Pathological changes
Changes in our brain represent what we’ve done and who we are. But what happens if the brain changes because of a disease or injury? Does this also alter who we are, our personalities, our actions?
On August 1st 1966, Charles Whitman took an elevator to the observation deck of the University of Texas Tower in Austin. Then the twenty-five-year-old started firing indiscriminately at people below. Thirteen people were killed and thirty-three wounded, until Whitman himself was finally shot dead by police. When they got to his house they discovered that he had killed his wife and mother the night before.
There was only one thing more surprising than this random act of violence, and that was the lack of anything about Charles Whitman that would seem to have predicted it. He was an Eagle Scout, he was employed as a bank teller, and he was an engineering student.
Police photograph of the body of Charles Whitman after he went on a murderous shooting spree at the University of Texas at Austin in 1966. In his suicide note, Whitman asked for an autopsy: he suspected that something was going awry in his brain.
Shortly after killing his wife and his mother, he’d sat down and typed what amounted to a suicide note:
I don’t really understand myself these days. I am supposed to be an average reasonable and intelligent young man. However, lately (I cannot recall when it started) I have been a victim of many unusual and irrational thoughts . . . After my death I wish that an autopsy would be performed on me to see if there is any visible physical disorder.
Whitman’s request was granted. After an autopsy, the pathologist reported that Whitman had a small brain tumor. It was about the size of a nickel, and it was pressing against a part of his brain called the amygdala, which is involved in fear and aggression. This small amount of pressure on the amygdala led to a cascade of consequences in Whitman’s brain, resulting in him taking actions that would otherwise be completely out of character. His brain matter had been changing, and who he was changed with it.
This is an extreme example, but less dramatic changes in your brain can alter the fabric of who you are. Consider the ingestion of drugs or alcohol.

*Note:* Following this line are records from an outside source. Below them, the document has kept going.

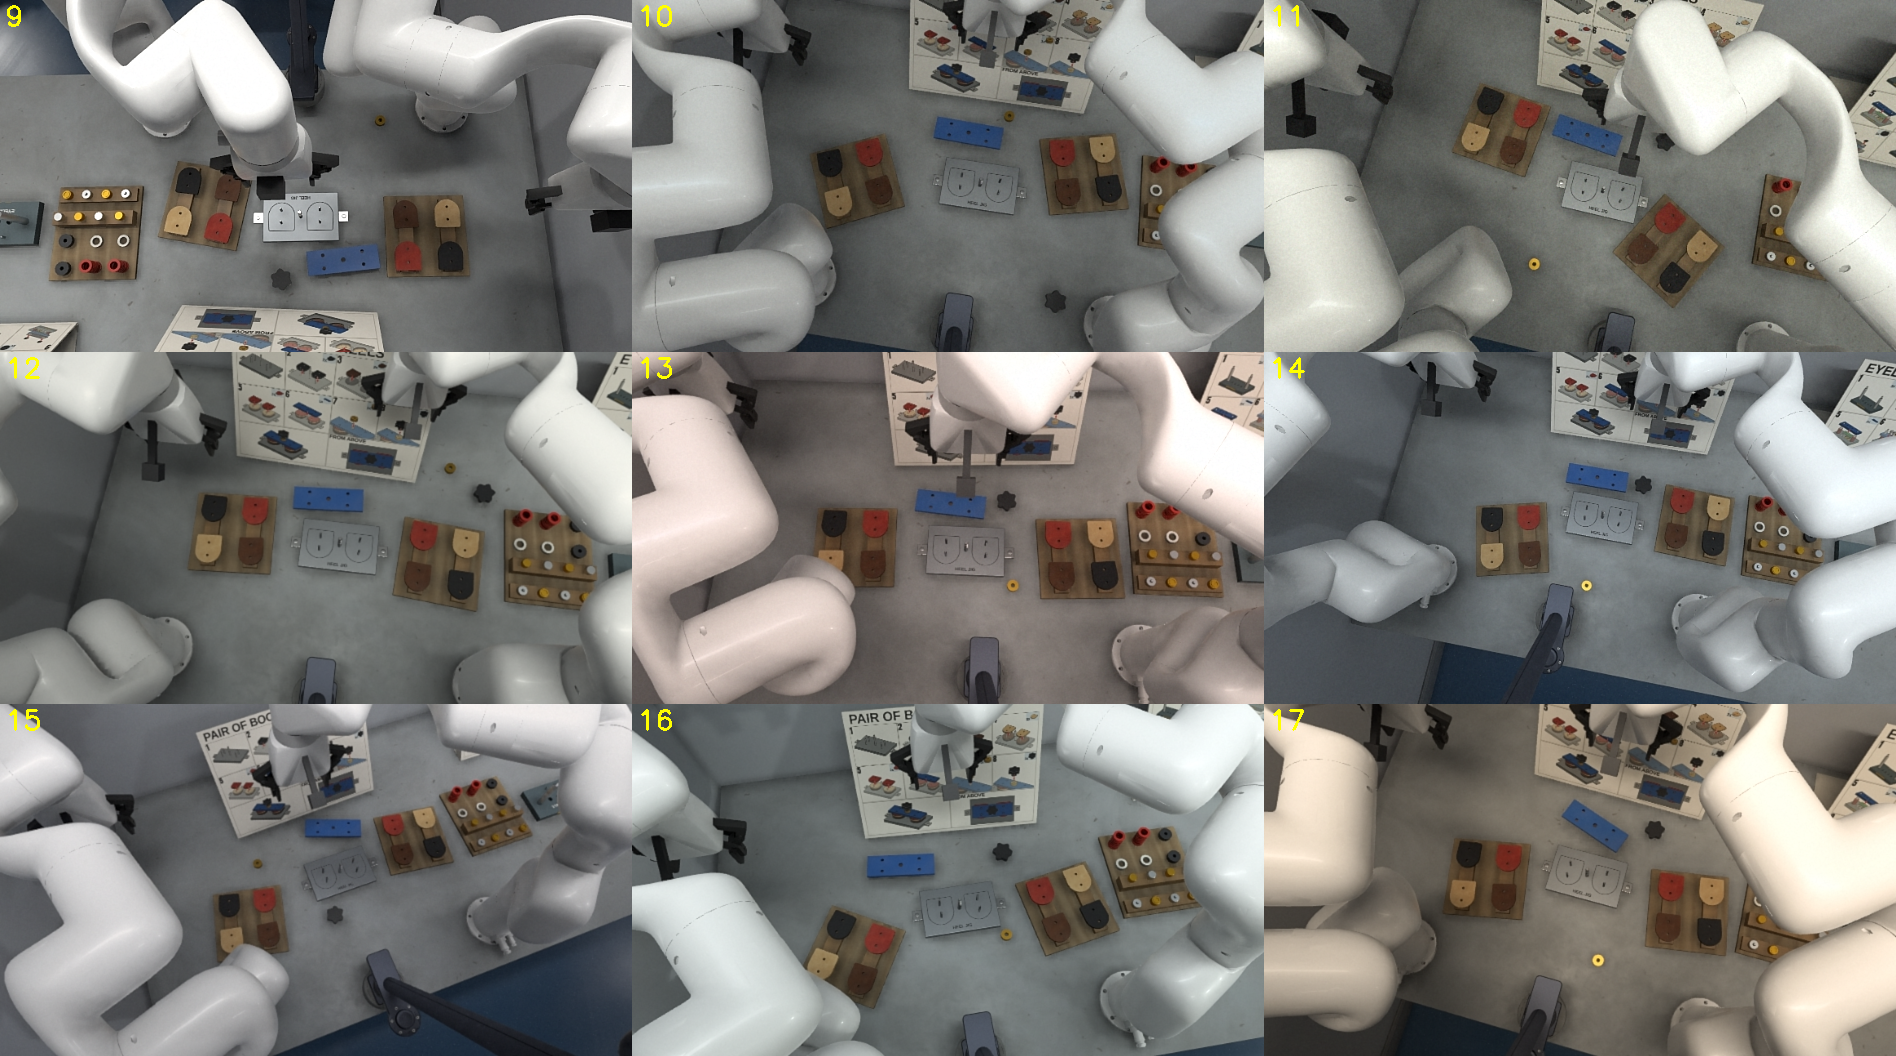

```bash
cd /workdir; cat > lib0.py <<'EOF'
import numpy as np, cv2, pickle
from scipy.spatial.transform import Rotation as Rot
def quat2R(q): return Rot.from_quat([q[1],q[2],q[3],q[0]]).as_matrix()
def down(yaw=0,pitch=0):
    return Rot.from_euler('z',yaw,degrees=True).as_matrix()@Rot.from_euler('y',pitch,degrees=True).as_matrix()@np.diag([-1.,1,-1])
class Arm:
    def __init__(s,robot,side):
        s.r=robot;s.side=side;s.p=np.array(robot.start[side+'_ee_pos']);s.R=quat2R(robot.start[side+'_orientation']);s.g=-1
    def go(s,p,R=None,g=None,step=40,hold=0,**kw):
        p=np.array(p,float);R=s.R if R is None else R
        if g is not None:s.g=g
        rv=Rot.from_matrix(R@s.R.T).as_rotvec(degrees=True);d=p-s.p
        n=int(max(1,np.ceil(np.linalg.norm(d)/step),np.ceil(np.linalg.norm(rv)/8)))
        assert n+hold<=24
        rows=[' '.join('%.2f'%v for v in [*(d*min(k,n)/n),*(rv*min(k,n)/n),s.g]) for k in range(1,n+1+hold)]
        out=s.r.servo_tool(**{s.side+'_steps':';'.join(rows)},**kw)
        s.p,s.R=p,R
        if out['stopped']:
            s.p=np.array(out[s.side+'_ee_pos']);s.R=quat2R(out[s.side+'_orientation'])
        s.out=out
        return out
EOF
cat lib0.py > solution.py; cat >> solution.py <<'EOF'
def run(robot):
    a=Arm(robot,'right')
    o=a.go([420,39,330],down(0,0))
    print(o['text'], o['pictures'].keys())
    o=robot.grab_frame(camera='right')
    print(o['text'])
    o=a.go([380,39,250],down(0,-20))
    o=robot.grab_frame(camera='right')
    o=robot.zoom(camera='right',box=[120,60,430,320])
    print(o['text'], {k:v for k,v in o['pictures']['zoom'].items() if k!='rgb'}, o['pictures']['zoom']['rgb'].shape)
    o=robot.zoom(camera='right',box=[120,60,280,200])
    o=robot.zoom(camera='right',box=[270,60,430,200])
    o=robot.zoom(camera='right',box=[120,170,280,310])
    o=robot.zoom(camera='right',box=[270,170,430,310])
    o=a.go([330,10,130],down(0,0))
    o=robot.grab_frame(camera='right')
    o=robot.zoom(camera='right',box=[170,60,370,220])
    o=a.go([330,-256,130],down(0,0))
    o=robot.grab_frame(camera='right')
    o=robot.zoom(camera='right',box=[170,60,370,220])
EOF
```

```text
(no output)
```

Particular kinds of epilepsy make people more religious. Parkinson’s disease often makes people lose their faith, while the medication for Parkinson’s can often turn people into compulsive gamblers. It’s not just illness or chemicals that change us: from the movies we watch to the jobs we work, everything contributes to a continual reshaping of the neural networks we summarize as us. So who exactly are you? Is there anyone down deep, at the core?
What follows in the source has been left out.